Wonky fight shows complex health care data a poor tool for sound-bite politics.


Wonky fight shows complex health care data a poor tool for sound-bite politics.

06.21.2010
Comments: 0
In: Healthcare / Life Sciences, Public Affairs

For more than two decades, the Dartmouth Atlas project has aggregated and analyzed Medicare data.  The inescapable conclusion: the delivery of medical care differs substantially by location. This suggests that practice of medicine is driven more by the particular medical training of individual physicians and regional custom than by evidence-based principles derived from empirical data.

Yes, one-sixth of the nation’s economy operates like an 18th-century cottage industry with third party payment:

-- Prithy, good cooper, whilst thou make me a barrel? 
-- Aye, but oak is dear in these parts and we make them a special way; a pretty penny shall I charge. But you’ve only a 20-shilling deductible. 
-- Zounds!  I’ll take ten.

The other consistent finding in the Atlas studies is a fundamental disconnect between cost and quality in health care. Regions spending much more on health care simply don’t seem to get much value for the additional investment.

However, recent New York Times coverage of the issue suggests that Dartmouth researchers Dr. Elliott Fisher and Jonathan Skinner may have overstated their case in statements that have proven influential in Congress and with the Obama administration.  The Times argues that it is one thing to say that cost and quality aren’t correlated – it is quite another to say that spending more on health care inevitably leads to worse care.

The Times makes a convincing argument that the Atlas data supports only the narrower conclusion.  As is often the case with health care utilization data, the dispute centers on how to adjust for severity of patient illness and local cost-of-living variations.  While Atlas attempts to make adjustments in specialized studies, the Times argues that the group’s dramatic regional maps do not.

Why does this matter?  Because Congress is contemplating changes in reimbursements that would radically slash payments to providers in localities at the top end of the Medicare cost curve.  If high-dollar hospitals are simply inefficient and paying them less will rein in bad care, then making draconian cuts is an easy call for Congress.  The Times suggests that Congress could make the wrong call by relying too heavily on simplistic maps that don’t reflect important nuances of the data.

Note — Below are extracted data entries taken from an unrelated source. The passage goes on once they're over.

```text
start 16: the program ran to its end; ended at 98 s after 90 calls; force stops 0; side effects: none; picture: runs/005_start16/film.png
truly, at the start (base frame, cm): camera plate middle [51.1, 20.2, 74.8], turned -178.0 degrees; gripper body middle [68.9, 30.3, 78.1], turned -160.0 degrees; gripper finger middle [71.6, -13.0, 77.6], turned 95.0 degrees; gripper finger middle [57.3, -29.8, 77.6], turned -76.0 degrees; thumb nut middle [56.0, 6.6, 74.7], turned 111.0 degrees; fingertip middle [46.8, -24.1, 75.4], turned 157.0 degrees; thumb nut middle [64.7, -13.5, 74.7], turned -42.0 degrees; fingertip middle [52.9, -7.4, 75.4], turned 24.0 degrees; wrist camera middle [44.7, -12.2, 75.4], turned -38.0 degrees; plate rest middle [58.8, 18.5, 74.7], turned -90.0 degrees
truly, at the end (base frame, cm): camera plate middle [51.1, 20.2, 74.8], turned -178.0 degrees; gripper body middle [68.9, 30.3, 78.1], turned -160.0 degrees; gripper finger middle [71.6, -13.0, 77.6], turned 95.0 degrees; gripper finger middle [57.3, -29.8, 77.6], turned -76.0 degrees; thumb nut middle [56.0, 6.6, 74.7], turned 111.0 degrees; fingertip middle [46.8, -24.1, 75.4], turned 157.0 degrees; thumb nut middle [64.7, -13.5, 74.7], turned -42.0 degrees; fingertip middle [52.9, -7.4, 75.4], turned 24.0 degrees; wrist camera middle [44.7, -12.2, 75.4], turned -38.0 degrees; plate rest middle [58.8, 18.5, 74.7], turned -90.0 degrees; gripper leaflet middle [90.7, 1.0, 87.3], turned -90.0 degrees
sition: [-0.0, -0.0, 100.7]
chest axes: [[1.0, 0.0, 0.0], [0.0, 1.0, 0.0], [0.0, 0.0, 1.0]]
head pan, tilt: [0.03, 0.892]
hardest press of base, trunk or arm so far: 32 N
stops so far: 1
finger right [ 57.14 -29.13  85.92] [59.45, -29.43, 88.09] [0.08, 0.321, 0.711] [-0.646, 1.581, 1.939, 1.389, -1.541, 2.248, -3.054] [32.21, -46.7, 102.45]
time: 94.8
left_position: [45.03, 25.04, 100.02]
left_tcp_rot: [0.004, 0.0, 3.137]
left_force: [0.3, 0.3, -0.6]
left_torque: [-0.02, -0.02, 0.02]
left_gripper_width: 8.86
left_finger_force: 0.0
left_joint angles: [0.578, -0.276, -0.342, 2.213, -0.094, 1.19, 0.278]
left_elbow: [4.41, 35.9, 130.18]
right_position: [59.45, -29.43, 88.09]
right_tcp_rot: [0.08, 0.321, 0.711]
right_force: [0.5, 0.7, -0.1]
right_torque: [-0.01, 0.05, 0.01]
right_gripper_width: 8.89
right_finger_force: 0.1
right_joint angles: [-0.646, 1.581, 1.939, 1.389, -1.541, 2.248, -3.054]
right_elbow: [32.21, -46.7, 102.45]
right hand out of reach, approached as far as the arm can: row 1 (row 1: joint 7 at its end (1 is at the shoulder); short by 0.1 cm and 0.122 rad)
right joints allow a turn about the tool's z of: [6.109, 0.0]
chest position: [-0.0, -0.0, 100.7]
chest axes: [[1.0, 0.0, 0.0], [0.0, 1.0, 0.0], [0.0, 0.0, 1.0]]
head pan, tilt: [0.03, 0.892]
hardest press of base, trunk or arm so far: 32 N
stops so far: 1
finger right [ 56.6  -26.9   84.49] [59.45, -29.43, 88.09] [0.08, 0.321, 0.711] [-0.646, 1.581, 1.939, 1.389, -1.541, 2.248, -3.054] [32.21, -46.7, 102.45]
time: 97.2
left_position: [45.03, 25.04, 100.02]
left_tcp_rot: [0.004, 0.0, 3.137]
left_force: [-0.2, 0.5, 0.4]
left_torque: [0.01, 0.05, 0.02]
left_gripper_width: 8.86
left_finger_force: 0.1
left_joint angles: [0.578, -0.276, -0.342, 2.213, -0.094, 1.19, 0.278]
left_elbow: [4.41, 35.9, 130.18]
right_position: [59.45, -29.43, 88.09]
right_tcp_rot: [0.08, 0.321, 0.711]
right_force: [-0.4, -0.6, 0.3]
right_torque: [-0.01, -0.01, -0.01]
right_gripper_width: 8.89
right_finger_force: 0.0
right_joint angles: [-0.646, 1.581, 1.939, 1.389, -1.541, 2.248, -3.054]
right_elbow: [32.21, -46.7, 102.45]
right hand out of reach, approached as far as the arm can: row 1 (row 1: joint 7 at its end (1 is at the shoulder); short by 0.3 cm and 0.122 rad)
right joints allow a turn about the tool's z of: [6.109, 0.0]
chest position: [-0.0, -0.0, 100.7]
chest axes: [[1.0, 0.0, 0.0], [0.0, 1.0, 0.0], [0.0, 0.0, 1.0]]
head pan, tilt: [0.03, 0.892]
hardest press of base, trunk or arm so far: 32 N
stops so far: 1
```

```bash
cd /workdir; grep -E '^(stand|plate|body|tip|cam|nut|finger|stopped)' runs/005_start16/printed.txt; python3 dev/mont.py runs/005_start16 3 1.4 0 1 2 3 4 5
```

The dispute has vaulted a long-simmering academic debate into national prominence.  The Times raised questions on June 3; Atlas authors fired back on their website on the same day and again on June 7, accusing the Times of “shaky reporting.” Today, the Times responded to researchers.  For health care wonks, this is like the World Cup and the Super Bowl all rolled up with a Star Trek convention. 

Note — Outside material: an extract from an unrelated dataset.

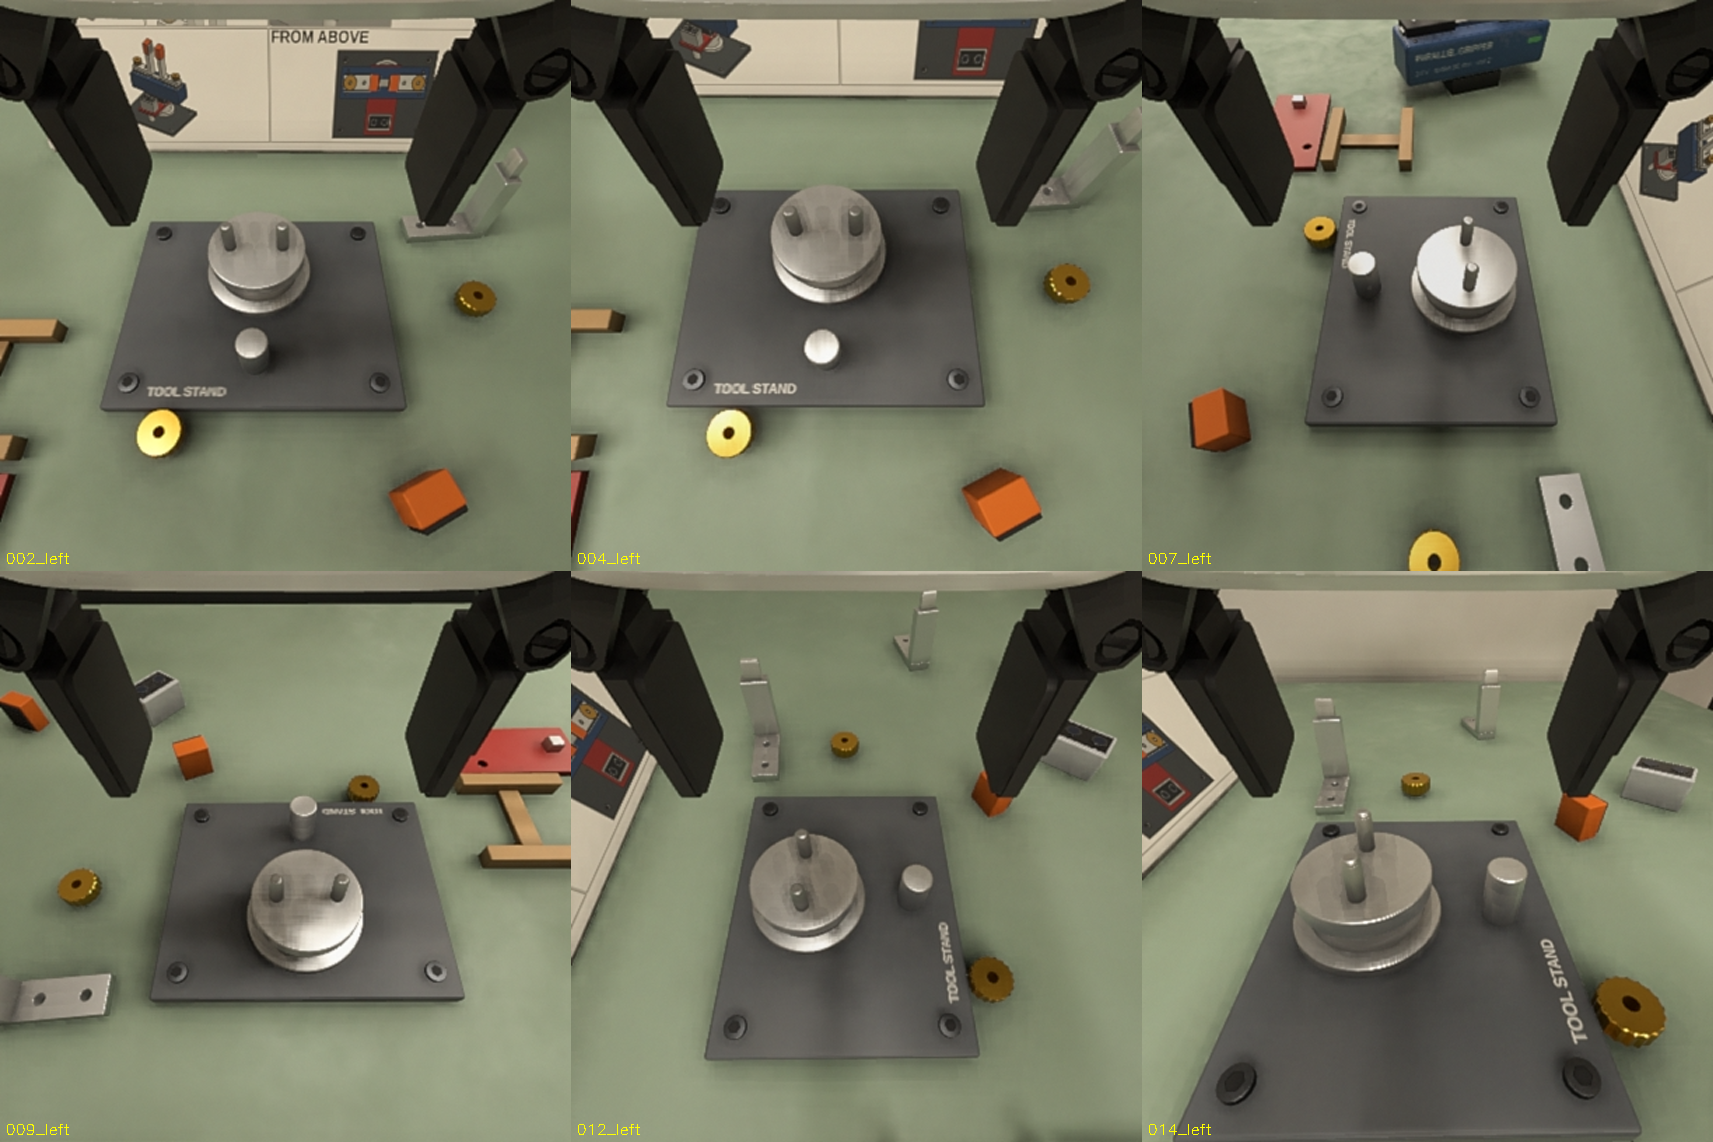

But the dispute should matter to all Americans. Is a hospital in New York at the top end of the cost scale woefully inefficient?  Or do its higher charges simply reflect that everything in big-city locales costs more?  Does the Atlas methodology do enough to consider and adjust for the relative “sickness” of patients?  Without Medicare collecting more rigorous data on how patients present versus final health care outcomes, this question may be impossible to answer.

It is anyone’s guess what Congress – desperate for simple, popular responses to cutting health care costs – will do with all this.  But if the Times is right that spending more on care simply doesn’t correlate in any way with quality, isn’t that quite bad enough?   Isn’t that still a pretty compelling case for changing how we pay for health care?  I think it is, especially given that most Americans are still convinced that more health care is always better.

So far, Congress has fled from comprehensive reform in favor of the politically expedient and sound-bite-friendly approach of insurance reform.  It will take more than that to rein in our nation’s runaway cost trends.